Hak - there were many more malicious things done by the same person elsewhere and on different occasions in what was a long campaign lasting several years after we had moved to a different city. I went to the police over it a couple of times, but she did everything anonymously or using a false name, over the internet with a made up identity, etc. She was a psychopath, as far as I can make out. But as far as her actions towards that particular school went, she only complained about her having seen my DC carrying a packed lunch bag, which demonstrated that she was eating packed lunches instead of school dinners. The school took it upon themselves to construe this as a general complaint of neglect, and to bring me in to observe me with my younger DC. They also elected not to tell me about the anonymous complaint about the packed lunches.
The DC is no longer at the school, and is flourishing at secondary, so the existence of the paperwork is not relevant to us now.

On Mumsnet, as in RL, if you mention this kind of thing having happened to you people suspect that you were at fault, no smoke without fire, etc. But some people focus on children as a form of attack - it's very effective.

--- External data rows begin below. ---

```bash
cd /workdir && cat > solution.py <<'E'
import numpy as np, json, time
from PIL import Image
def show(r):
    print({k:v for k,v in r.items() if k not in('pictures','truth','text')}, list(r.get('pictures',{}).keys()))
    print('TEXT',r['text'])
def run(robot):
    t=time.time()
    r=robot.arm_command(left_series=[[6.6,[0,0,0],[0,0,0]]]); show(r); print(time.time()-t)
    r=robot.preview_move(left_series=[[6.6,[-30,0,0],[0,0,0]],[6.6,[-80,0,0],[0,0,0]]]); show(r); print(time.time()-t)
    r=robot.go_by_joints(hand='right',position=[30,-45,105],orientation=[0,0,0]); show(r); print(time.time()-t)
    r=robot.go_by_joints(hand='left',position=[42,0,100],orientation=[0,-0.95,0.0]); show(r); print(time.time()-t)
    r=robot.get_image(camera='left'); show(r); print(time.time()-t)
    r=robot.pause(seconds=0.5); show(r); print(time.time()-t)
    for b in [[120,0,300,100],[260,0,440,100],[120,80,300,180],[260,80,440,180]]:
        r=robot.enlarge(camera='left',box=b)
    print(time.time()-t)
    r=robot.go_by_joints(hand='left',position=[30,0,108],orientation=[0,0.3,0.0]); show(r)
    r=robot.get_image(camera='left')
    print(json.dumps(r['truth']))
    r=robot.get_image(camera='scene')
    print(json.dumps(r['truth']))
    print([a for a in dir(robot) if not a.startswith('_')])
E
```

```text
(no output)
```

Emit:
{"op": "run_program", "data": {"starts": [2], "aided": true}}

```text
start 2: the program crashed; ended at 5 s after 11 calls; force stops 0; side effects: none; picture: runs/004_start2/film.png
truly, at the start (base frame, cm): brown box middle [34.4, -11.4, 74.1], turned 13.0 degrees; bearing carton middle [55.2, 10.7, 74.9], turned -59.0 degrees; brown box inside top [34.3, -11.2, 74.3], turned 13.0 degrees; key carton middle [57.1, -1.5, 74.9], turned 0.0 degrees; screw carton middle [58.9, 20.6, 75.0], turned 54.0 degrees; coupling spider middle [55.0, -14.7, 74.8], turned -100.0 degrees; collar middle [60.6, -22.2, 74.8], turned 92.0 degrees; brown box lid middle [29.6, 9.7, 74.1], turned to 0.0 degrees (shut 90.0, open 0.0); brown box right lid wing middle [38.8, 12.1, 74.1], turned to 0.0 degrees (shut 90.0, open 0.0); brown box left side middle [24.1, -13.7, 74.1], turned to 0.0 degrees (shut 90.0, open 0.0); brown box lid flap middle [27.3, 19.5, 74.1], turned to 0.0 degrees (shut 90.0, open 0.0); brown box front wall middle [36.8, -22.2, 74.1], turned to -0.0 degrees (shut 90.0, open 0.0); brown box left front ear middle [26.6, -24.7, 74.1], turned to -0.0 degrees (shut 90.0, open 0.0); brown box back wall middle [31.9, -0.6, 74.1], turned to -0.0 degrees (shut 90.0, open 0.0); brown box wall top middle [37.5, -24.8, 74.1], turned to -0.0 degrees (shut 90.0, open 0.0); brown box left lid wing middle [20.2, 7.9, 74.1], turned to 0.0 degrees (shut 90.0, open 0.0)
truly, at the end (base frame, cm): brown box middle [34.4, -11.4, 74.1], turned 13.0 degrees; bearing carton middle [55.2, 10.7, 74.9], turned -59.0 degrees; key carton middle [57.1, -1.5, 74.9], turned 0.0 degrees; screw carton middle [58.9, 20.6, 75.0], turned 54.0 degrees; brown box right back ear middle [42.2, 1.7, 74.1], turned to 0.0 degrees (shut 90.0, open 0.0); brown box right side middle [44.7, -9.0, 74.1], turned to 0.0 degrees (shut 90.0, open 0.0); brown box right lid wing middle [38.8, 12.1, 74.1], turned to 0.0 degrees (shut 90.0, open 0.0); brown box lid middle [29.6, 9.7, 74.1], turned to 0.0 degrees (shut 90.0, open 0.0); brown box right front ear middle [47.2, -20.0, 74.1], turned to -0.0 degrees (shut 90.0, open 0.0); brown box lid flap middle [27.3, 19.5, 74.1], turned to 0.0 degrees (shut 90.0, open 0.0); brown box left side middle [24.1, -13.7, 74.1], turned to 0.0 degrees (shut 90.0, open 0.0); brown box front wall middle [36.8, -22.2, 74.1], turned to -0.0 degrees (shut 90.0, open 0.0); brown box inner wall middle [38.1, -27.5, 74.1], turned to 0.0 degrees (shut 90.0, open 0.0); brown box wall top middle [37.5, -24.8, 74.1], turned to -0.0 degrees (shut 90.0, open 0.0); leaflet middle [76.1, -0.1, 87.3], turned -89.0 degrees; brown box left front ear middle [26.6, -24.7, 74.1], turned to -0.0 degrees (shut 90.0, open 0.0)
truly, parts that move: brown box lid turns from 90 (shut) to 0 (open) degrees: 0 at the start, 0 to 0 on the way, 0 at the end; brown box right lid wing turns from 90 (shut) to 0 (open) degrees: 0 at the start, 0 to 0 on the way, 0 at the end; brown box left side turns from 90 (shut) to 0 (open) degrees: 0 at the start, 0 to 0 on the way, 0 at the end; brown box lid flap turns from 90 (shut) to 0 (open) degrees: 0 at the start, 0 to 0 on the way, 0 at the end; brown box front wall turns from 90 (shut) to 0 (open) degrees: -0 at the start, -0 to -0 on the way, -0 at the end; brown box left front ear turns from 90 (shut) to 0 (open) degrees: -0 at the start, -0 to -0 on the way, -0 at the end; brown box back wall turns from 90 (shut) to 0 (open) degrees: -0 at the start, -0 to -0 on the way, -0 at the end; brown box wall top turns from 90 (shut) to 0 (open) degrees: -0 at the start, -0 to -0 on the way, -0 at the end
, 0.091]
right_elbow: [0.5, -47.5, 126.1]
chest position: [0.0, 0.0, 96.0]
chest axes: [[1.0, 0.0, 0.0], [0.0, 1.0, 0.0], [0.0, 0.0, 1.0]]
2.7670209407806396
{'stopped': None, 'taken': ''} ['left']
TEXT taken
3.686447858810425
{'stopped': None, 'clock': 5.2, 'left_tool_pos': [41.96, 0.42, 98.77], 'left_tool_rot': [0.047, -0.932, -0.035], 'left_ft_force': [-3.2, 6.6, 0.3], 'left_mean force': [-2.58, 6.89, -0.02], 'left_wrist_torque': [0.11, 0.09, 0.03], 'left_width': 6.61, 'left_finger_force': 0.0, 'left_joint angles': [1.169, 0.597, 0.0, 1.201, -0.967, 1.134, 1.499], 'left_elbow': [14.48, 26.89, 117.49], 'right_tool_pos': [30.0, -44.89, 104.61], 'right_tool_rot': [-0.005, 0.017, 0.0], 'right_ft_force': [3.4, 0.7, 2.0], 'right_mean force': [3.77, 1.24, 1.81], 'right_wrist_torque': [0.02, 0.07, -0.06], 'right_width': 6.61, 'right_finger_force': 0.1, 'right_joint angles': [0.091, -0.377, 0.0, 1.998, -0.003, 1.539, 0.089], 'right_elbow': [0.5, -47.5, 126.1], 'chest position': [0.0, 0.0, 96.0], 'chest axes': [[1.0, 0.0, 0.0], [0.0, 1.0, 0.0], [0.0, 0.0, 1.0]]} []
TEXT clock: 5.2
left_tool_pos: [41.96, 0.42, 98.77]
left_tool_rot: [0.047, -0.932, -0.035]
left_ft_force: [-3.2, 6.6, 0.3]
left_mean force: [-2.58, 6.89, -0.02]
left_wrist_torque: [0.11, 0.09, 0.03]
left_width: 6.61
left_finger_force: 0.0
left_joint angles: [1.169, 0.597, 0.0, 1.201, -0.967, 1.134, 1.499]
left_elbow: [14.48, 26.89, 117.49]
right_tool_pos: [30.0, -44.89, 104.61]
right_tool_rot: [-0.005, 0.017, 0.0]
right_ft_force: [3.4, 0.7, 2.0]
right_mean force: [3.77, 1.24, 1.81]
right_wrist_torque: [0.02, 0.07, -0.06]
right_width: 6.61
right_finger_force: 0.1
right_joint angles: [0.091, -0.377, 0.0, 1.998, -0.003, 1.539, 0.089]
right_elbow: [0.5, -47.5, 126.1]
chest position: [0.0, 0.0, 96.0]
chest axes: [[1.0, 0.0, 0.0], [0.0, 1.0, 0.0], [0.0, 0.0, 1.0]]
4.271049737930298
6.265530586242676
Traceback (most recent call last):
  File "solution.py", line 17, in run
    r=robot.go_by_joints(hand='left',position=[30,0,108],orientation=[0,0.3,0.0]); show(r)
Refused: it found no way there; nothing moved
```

oldgrandmama · 09/01/2015 15:20

I used to walk over a mile to school. And back. I crossed main roads en route too. How old was I? I was six. But this was in 1948 and I certainly wasn't the only kid of my age walking to school. Not much traffic then and not so much parental anxiety about 'strangers' trying to entice kids into their clutches then, although of course they were around. I did almost get run over by a bus once - driver did a fantastic emergency stop and yelled at me. I scuttled away and thought I'd got away with it, but a passenger on the bus knew my parents and dobbed me in. I got spanked.

As for OP's worries, if the parents, and the school are OK about this, then perhaps she should let it go. Sounds a pretty short, and safe, distance for the child to walk.